Owing to the large number of deregulated genes that are associated with cancer, interest is increasingly shifting from a target-centric to a pathway-oriented approach to anticancer drug discovery, whereby inhibition of 'nodal' proteins affects multiple cancer signalling pathways. One such protein is the chaperone heat shock protein 90 (HSP90), which controls the folding of various proteins that are involved in tumour growth. However, clinical results with HSP90 antagonists have not fulfilled the promise of preclinical studies. Now, in the Journal of Clinical Investigation, Altieri and colleagues describe how targeting HSP90 antagonists specifically to mitochondria can dramatically increase their anticancer activity in mice.

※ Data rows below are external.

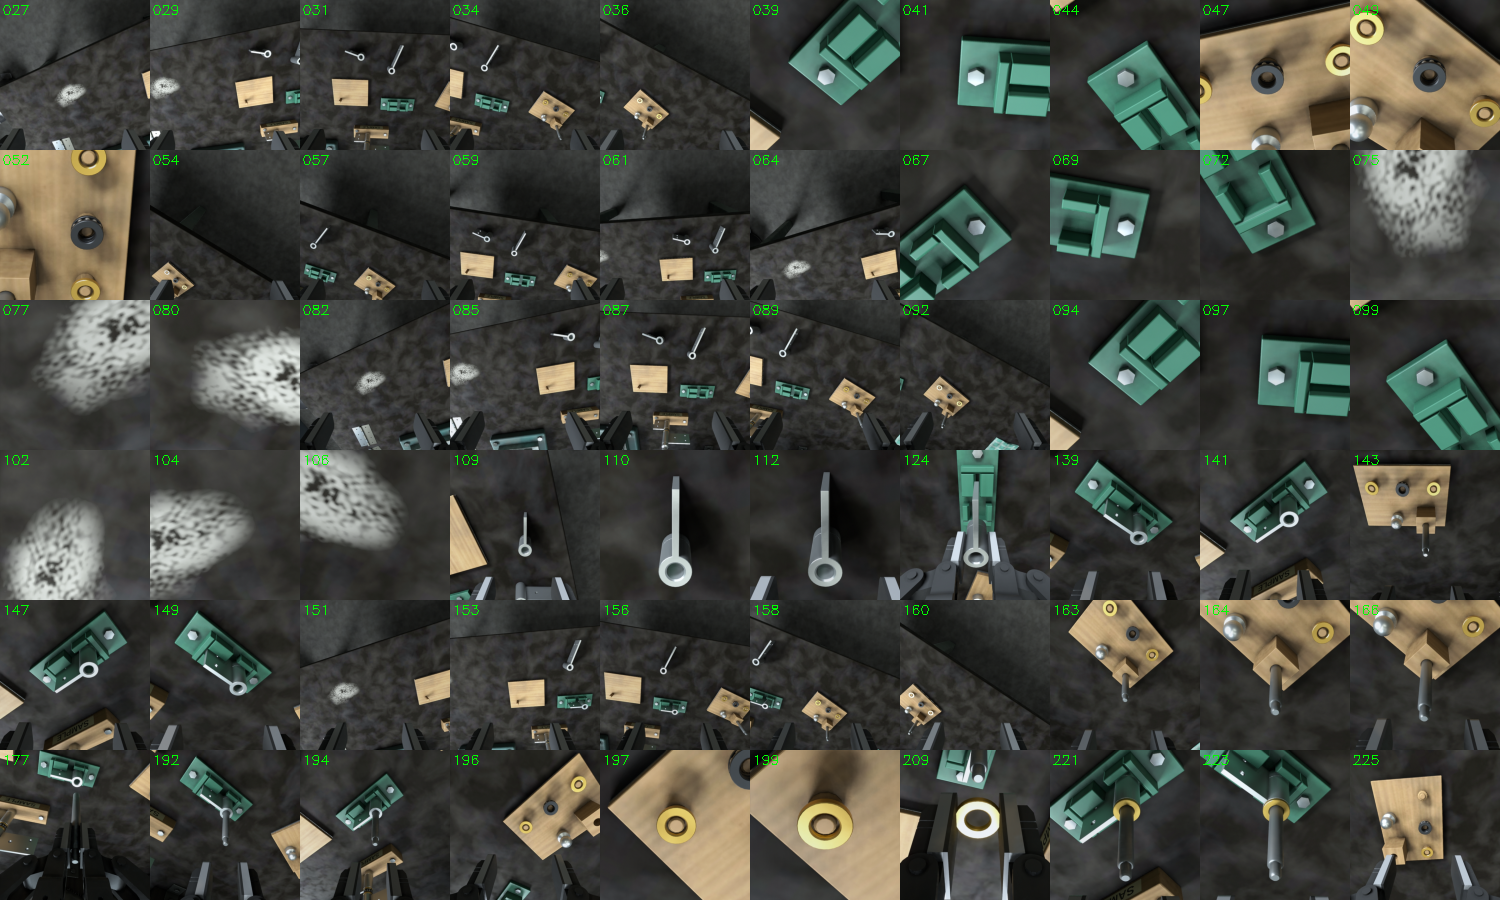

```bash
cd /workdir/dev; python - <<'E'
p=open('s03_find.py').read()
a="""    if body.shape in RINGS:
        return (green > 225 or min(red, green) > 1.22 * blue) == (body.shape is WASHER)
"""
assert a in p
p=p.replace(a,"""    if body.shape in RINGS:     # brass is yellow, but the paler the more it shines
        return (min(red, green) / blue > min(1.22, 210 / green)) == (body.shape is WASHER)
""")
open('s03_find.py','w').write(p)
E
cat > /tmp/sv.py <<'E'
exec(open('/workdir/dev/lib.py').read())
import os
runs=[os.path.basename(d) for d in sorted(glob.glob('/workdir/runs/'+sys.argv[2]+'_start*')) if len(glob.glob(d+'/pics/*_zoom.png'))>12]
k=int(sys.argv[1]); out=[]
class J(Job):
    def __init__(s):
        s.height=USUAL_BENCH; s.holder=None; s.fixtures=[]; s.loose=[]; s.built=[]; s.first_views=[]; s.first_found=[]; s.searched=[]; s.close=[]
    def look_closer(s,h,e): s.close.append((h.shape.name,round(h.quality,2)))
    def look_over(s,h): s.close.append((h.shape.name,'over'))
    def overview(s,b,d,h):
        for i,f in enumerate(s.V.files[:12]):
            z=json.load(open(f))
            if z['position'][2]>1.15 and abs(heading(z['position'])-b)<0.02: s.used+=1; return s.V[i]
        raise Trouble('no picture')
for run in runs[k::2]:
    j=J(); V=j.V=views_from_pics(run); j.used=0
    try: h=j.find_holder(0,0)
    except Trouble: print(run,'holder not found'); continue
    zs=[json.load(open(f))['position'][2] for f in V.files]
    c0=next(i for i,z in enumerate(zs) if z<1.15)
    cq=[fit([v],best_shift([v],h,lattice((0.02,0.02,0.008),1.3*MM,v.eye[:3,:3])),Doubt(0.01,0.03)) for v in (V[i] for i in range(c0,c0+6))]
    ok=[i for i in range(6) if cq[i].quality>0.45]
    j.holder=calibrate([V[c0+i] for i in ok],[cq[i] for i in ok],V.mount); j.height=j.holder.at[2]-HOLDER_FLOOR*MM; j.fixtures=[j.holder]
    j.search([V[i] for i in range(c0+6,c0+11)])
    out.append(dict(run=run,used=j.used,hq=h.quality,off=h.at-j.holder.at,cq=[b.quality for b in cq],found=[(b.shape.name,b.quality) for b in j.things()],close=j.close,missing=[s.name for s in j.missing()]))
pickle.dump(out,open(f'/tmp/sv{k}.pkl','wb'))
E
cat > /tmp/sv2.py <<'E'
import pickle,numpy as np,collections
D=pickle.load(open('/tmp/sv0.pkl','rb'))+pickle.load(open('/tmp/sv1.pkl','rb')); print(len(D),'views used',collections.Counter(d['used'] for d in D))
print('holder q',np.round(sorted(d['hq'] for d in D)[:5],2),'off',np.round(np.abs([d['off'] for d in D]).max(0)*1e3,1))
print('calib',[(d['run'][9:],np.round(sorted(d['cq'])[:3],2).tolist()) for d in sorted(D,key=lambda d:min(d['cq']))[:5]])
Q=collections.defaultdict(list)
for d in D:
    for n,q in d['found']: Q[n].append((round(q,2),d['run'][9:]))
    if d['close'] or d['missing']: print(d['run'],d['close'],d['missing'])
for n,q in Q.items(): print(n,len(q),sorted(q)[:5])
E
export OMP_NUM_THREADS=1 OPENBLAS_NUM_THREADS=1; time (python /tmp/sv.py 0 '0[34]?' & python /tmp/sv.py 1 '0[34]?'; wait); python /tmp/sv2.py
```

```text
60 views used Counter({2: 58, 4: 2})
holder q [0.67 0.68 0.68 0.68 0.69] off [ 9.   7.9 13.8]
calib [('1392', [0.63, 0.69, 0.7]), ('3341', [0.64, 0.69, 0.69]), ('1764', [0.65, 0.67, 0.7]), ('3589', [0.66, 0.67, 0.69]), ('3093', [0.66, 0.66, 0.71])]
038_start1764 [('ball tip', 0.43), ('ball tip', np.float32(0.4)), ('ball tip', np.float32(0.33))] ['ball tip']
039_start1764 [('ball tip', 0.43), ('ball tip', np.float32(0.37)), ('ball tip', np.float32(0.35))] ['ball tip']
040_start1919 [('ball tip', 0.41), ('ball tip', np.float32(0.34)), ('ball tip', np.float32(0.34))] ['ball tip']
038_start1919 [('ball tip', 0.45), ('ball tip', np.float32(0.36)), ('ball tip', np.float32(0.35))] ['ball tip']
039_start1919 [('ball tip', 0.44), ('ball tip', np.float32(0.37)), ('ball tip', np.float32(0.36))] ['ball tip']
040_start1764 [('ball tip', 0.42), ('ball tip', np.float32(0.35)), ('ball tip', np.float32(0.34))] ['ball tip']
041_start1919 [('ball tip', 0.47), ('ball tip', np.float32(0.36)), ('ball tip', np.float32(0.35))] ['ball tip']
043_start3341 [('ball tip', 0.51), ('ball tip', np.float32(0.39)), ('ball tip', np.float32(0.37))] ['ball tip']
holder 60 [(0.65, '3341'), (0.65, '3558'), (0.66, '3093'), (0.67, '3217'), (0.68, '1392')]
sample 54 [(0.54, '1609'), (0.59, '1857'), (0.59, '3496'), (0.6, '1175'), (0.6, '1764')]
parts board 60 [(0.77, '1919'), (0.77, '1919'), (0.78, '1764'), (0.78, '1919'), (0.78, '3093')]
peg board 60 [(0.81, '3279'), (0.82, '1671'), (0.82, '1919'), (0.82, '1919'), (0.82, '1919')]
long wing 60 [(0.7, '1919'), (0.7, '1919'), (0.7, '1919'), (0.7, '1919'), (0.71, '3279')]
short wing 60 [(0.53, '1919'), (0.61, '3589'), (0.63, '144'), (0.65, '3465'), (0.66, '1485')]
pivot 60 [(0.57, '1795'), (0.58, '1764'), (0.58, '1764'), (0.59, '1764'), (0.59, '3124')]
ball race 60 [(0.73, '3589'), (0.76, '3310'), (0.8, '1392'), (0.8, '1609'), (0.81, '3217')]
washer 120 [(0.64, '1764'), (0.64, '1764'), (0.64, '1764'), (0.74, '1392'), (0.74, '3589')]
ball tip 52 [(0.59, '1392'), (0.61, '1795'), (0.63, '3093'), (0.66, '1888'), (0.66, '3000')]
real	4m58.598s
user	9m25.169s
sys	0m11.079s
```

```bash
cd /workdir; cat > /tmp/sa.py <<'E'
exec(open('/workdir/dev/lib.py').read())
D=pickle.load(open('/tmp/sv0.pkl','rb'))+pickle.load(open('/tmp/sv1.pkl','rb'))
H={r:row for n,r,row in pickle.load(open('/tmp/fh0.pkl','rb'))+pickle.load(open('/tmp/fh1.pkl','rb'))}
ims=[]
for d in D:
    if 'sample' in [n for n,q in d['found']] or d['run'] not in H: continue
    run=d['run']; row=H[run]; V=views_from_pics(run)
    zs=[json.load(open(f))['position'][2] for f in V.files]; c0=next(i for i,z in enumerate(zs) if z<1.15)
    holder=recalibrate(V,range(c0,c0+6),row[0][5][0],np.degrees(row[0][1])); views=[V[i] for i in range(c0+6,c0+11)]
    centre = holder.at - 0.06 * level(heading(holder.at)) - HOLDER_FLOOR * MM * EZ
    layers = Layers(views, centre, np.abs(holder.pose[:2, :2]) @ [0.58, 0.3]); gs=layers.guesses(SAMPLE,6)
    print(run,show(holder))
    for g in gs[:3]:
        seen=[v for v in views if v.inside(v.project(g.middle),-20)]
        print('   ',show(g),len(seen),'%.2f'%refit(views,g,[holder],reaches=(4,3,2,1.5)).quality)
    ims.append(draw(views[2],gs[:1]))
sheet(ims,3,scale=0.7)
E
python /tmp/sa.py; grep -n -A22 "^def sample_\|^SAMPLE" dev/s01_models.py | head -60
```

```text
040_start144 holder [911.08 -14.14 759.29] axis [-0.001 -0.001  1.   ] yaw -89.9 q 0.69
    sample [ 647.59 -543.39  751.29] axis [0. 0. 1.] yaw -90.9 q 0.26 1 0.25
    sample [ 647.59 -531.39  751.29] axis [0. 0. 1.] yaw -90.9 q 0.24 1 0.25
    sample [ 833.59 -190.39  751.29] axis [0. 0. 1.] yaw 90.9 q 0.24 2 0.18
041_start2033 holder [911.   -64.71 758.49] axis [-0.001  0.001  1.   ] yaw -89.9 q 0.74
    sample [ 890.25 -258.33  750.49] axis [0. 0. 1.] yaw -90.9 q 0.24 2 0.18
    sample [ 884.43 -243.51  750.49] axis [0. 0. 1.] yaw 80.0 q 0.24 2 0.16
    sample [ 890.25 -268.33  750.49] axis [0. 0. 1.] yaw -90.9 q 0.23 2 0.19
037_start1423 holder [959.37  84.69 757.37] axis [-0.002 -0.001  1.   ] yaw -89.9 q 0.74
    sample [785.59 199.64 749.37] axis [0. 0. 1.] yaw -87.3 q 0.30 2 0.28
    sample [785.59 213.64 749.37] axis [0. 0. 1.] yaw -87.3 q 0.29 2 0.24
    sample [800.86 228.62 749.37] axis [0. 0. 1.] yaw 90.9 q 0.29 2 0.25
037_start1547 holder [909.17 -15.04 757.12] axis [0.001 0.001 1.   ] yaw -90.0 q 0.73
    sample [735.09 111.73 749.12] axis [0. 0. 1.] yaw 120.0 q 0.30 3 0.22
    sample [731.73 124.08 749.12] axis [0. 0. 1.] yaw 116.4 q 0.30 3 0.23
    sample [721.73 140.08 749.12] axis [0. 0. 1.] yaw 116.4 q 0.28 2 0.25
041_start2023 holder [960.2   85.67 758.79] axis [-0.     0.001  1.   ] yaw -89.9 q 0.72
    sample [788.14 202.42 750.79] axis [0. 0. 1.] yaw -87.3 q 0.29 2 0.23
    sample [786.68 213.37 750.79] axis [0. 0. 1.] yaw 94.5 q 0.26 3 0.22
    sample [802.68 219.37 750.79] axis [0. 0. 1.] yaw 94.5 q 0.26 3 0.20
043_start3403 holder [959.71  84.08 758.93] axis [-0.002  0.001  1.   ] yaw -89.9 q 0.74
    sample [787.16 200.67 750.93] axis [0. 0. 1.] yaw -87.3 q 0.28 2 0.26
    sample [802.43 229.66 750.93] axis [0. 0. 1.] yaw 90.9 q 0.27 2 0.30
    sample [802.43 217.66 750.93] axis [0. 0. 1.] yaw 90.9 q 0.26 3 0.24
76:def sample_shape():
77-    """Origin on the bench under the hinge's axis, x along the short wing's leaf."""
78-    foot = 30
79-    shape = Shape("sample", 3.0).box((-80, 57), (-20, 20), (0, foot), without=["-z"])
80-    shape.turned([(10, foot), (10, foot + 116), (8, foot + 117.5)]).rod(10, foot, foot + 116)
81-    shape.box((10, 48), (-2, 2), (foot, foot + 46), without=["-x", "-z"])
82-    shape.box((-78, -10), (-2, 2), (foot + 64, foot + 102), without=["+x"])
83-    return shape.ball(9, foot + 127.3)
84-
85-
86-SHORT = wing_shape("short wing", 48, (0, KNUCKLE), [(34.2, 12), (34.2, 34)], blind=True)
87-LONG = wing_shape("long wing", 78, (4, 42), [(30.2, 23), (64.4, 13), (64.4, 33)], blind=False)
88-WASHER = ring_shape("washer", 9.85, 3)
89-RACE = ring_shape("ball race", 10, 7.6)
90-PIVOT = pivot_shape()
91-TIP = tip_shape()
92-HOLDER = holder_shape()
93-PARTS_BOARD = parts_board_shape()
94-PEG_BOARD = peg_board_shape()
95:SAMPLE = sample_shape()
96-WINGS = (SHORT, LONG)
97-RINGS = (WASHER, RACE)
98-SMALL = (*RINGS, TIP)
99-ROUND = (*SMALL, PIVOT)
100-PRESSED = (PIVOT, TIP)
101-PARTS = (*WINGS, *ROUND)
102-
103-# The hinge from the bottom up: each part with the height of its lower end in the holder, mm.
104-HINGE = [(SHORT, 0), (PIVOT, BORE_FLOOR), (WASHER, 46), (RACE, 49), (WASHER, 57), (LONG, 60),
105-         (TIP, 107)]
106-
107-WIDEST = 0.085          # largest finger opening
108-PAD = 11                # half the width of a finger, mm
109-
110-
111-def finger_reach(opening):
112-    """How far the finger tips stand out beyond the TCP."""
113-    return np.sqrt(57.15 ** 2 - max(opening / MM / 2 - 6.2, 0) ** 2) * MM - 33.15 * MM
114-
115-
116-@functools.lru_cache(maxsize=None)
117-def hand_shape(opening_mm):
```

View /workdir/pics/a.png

The key roles of mitochondria in the regulation of energy metabolism, reactive oxygen species production and apoptosis, and their emerging implication in disease, makes them an attractive drug target. In this study, the authors used the fact that mitochondria in normal tissues do not contain HSP90 to selectively target tumour tissue. They describe the synthesis and properties of gamitrinibs, which are small molecules that are based on the established HSP90 inhibitor 17-AAG conjugated to a mitochondria-targeting moiety of 1–4 tandem repeats of cyclic guanidium (gamitrinibs-G1–G4) or triphenylphosphonium. In addition to displaying no effect on cytosolic HSP90 — no changes in the levels of 'client' proteins or compensatory upregulation of HSP70 were observed — these compounds were shown to be selective for cancer cells over normal cells.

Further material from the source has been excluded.